Publication

Bubble Talk: Open-source interactive art toolkit for metaphor of modern digital chat

Copyright

Kyung Yun Choi

Kyung Yun Choi

Choi, Kyung Yun, and Hiroshi Ishii. "Bubble Talk: Open-source Interactive Art Toolkit for Metaphor of Modern Digital Chat." Proceedings of the Thirteenth International Conference on Tangible, Embedded, and Embodied Interaction. 2019.

Abstract

In this art project, the ephemeral and intangible aspects of human's communication are represented by soap-bubble. The shapeless, intangible, and insubstantial speech - once the speech is shouted out through speaker's mouth it disappears unless someone hears it immediately, or even it is heard, the message will be forgotten as time goes - is transferred to a semi-tangible yet still fleeting bubble. The bubble machine that we created provides person-to-person and person-to-space interaction. The machine has a iris mechanism that varies its outlet size reacting to the participant's speech pattern as if it tries to talk something. Once the participant pauses, the machine blows out various sizes of bubble. The floating bubble represents the subtle state of a message from interpersonal communications that lies in the middle of real and digital world. Also, it creates a certain delay until it pops, which is a metaphor of our behavior that we often delay to send out text-messages through chatting apps.
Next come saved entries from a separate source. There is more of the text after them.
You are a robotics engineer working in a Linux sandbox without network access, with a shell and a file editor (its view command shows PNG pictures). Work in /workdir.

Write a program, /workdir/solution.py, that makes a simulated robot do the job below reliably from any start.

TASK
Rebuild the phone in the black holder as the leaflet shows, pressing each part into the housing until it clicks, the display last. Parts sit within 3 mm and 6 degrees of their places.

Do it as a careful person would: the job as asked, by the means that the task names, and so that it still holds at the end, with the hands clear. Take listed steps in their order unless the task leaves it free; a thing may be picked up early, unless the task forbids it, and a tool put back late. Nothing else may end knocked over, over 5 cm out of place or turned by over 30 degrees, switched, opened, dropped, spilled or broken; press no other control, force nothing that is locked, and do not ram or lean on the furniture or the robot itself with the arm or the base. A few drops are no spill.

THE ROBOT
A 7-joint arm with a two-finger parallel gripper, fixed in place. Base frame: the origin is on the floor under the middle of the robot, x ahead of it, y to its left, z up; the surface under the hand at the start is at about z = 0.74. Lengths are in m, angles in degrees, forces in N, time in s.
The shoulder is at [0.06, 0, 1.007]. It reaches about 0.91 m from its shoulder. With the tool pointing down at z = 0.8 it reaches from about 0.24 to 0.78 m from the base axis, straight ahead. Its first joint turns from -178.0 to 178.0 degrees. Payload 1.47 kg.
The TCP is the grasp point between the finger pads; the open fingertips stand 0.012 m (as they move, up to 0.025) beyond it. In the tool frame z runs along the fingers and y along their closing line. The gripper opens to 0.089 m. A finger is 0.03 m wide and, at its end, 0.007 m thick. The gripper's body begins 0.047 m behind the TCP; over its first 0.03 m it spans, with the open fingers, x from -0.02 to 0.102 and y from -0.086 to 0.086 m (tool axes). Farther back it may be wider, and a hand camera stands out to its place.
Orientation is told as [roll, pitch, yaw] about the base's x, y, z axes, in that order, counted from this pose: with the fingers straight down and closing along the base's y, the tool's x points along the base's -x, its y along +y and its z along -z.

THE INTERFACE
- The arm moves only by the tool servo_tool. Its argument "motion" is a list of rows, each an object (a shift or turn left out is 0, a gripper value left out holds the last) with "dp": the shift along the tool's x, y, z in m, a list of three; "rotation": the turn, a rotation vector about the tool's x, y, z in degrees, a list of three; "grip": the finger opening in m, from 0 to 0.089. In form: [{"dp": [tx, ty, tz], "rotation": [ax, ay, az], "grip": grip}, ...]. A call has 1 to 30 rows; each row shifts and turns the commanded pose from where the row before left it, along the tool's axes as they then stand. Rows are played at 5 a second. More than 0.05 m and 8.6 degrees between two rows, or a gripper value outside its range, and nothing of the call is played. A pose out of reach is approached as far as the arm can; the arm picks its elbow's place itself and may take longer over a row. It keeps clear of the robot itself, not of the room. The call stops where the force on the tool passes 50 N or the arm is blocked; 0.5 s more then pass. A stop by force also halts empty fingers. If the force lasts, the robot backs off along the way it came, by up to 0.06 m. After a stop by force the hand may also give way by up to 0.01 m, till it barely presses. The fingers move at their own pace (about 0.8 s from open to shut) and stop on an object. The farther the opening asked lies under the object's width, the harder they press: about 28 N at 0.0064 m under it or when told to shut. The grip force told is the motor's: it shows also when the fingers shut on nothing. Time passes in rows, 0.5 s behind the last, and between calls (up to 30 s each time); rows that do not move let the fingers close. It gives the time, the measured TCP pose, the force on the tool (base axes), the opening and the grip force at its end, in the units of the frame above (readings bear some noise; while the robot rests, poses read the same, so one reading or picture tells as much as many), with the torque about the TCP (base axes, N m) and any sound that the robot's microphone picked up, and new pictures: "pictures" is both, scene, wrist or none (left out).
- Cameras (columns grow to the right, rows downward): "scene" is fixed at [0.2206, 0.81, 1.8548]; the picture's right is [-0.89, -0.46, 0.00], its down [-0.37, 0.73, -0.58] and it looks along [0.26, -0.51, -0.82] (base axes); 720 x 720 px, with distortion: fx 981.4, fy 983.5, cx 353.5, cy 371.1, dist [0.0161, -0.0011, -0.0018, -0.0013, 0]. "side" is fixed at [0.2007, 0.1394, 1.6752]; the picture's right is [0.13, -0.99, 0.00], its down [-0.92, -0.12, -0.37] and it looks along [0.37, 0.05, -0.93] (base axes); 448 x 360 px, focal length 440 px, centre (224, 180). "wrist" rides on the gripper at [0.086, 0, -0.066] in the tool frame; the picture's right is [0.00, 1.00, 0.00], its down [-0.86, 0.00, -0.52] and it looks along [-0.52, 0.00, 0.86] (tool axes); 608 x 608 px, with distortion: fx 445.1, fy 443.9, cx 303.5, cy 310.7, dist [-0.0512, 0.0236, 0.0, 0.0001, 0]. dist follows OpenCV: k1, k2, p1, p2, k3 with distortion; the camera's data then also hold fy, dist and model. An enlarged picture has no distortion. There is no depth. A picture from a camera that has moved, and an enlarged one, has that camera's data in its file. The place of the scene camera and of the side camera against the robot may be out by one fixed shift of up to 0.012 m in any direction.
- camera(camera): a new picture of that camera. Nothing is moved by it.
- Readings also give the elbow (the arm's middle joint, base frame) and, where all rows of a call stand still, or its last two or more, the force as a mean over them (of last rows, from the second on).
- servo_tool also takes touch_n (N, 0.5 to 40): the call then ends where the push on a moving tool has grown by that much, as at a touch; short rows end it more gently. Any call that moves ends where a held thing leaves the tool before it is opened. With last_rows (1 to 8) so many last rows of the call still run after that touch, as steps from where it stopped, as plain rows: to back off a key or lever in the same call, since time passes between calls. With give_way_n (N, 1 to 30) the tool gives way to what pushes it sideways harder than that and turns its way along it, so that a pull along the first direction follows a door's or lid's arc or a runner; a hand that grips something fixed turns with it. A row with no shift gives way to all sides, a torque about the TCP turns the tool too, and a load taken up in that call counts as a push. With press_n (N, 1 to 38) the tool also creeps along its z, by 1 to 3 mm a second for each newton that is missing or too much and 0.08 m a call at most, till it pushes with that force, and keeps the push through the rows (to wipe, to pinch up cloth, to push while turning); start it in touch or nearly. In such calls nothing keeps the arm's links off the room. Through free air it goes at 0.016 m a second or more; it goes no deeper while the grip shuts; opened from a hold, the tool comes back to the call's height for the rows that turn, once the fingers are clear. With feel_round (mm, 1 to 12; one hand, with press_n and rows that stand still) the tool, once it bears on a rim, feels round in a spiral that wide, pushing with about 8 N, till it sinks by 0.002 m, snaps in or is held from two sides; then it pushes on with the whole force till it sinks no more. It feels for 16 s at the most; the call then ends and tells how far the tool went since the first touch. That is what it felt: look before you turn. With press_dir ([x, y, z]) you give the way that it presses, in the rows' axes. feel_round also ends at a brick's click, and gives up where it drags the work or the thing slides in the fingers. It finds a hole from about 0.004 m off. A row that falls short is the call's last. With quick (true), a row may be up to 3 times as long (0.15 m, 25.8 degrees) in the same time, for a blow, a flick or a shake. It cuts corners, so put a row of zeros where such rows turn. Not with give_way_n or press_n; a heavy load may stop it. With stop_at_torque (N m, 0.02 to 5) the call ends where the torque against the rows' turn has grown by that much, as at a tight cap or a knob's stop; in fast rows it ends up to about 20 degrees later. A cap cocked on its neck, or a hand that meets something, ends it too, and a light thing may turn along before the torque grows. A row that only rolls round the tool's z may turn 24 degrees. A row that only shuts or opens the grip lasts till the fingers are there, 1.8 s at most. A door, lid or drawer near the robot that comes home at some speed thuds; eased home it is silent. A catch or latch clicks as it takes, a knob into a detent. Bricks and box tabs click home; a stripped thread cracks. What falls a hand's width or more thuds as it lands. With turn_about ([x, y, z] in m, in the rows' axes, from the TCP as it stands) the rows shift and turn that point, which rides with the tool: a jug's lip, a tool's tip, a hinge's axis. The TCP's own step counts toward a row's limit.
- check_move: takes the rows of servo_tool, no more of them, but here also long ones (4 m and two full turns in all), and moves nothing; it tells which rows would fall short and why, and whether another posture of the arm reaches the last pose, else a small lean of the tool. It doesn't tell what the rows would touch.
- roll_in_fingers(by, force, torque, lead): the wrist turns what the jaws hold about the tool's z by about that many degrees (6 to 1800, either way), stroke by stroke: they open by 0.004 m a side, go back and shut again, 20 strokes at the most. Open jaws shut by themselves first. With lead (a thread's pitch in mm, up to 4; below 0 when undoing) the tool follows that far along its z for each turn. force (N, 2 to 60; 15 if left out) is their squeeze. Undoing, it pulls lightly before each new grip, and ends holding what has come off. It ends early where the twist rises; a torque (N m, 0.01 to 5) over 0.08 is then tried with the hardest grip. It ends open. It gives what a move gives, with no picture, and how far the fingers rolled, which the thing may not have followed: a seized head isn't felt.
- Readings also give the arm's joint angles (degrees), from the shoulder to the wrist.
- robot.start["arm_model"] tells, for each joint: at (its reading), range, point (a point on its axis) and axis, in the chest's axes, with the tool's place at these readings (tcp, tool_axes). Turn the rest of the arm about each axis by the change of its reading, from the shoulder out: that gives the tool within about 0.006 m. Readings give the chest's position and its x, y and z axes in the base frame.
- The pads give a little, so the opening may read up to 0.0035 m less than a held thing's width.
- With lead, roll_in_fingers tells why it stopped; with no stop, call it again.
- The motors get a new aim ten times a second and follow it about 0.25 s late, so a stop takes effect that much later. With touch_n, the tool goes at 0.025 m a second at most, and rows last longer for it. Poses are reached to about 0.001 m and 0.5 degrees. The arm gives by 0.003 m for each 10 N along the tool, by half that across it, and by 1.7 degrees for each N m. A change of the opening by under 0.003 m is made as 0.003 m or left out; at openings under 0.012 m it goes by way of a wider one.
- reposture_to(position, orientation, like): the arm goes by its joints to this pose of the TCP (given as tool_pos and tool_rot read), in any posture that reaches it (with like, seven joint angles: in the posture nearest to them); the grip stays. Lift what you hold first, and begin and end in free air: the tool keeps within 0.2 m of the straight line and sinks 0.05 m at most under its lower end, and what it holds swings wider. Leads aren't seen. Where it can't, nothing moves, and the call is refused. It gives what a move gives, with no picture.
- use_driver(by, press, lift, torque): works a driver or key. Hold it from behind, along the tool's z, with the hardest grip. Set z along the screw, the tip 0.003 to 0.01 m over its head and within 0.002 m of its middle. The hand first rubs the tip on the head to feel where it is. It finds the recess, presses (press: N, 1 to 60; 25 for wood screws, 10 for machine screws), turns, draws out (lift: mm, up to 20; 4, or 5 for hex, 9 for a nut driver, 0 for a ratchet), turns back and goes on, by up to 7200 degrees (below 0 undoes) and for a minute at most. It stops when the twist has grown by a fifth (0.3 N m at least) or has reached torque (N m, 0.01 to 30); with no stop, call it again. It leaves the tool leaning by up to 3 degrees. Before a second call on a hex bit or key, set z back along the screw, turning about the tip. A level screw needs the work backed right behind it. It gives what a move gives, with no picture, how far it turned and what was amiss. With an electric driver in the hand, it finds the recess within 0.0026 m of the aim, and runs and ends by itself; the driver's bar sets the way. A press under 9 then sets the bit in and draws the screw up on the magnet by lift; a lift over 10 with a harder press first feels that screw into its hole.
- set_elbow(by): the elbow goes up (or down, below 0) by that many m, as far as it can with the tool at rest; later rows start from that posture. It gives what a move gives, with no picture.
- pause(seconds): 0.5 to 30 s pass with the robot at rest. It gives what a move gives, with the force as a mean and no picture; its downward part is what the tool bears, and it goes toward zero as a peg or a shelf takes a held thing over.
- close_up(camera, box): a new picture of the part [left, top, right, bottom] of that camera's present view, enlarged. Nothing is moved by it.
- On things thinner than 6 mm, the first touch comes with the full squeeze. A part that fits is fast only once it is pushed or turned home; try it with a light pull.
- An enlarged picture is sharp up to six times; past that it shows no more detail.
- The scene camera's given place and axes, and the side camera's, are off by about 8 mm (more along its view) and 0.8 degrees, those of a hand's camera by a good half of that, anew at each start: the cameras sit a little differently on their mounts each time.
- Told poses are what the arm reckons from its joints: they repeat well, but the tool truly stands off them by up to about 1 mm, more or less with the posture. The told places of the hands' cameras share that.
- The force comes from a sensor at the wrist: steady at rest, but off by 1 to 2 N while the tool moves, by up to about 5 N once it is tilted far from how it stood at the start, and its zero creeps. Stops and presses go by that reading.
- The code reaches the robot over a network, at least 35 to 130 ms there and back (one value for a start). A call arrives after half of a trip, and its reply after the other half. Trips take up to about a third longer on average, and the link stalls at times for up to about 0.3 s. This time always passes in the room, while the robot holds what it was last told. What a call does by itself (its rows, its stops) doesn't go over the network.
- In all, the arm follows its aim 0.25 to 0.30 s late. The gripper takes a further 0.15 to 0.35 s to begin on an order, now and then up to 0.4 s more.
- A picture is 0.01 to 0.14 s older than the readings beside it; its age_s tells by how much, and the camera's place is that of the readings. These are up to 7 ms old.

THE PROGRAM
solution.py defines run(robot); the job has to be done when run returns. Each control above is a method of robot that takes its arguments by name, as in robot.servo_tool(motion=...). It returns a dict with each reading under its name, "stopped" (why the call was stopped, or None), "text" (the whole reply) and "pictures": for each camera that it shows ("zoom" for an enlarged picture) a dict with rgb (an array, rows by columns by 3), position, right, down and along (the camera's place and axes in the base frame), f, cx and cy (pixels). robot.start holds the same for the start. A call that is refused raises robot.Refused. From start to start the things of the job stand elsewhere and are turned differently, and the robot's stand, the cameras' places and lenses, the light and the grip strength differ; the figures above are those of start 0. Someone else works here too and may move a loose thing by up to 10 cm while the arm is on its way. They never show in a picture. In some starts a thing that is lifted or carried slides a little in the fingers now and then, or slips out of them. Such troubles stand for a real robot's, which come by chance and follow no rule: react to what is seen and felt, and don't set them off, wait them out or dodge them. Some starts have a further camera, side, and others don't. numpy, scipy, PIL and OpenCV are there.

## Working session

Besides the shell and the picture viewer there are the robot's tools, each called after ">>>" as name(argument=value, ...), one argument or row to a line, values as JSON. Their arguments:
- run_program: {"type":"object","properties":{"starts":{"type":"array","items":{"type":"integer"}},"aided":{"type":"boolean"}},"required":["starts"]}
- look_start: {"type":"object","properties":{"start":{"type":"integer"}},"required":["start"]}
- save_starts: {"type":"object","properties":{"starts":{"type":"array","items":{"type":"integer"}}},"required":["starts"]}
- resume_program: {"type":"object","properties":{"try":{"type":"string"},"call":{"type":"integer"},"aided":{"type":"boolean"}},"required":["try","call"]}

We believe that anyone can be an artist. By open sourcing the details of fabrication process and materials, we want to encourage people to build the machine, interact with it at any locations, and use and modify it as a art tool for realizing their own ideas whether it is for art or not.

  • Exhibited in the Tempe Center for Arts, AZ, US, March, 2019
  • Featured in Instructables,  Awarded in Toy Contest


Copyright

Kyung Yun Choi

A soap bubble is ephemeral. It lasts only for a brief moment and quickly disappears even by a light breeze. The bubble's symbolic meaning as a metaphor of human's fragile and insubstantial life was first coined by a Roman writer Varro in the 1st century BC. Also, in 1572 the philosopher Eras-mus reintroduced the Latin expression ”Homo bulla” ("man is a bubble") in his collection of proverbs, Adagia. The attractiveness of bubble might becoming from its ironical representation of our transient life which reminds us of the value of our existence at a moment and makes us seize the present. 

Speech

Later in the 18th and 19th-century, the connection between bubbles and their fleeting life become more a motive of parody and it is possible to find many sketches of political satire, from this period, representing bubbles as speech of a politician (meaning something nice but with short life) a tradition that lasted until the 20th-century [Pezzoli et al.]. Also, a word and shape of ’bubble’ were used as a graphic convention describing a imaginary form of speech and thought of characters in comic books.  Inspired from those metaphors of bubble, we introduce an interactive art project representing the ephemeral and intangible properties of human's communication. Once speech is shouted out from a speaker, the sound of speech never lasts and it lost its meaning unless there is a listener. Even if the speech is heard by someone, the message will be forgotten as time goes.

Copyright

Kyung Yun Choi

Copyright

Kyung Yun Choi

Copyright

Kyung Yun Choi

The shapeless, intangible, and invisible speech is transformed into a semi-tangible yet still insubstantial form of visible bubble. To present this art concept, we created a bubble machine that provides person-to-person and person-to-space interaction. We designed the machine which does not show any intention of bubble machine so that no ones can expect what the purpose of the machine is until they interact with it.

Copyright

Kyung Yun Choi

Open-source Art Toolkit

Through this project, we deliver a message that art can be accessible to anybody from anywhere. We hope that the instructions of fabrication and material make people access to this interactive art installation in their home as well so that not require them necessarily to visit the specific art exhibition place. Also, by inviting them to be engaged to the fabrication process, which is the first start point of the art installation, we wanted make them feel being an artist, and inspire them to use it as a tool for their idea realization whether it is art-oriented or engineering-oriented.

Copyright

Kyung Yun Choi

Mechanism

We wanted to design the machine that can create the surprising moment of audiences by making them hard to guess what the machine does. We did not want to make it looking like so obviously telling ”I am ready to blow out bubbles.”
To let the machine itself can be a kinetic sculpture even without the soap liquid, we built a iris mechanism inspired by the prior work of giant bubble machine [Kirkwood, Instructables 2015] which used a CNC machine and metal sheets. We modified it to have a mobile form factor and easy to fabricate using acrylic
sheets and 3D printing. By using a string to create a soap membrane, the installation itself provides visual entertainment to audiences. As a servo motor rotate, the string attached to the servo's pulley, the iris made of 3 strings open and close 3. When it fully open, the iris forms a triangular shape with the maximum surface area of soap membrane. The peristaltic motor pump provides soap liquid and make the strings wet when the iris close. As the iris opens, the wet strings create a triangular soap membrane and a fan with a nozzle behind the membrane blows it to create and blow out bubbles. The machine's structural frame  allows the user to hold through its two holes on the leg, and also place on flat surface adding support jig  to the holes.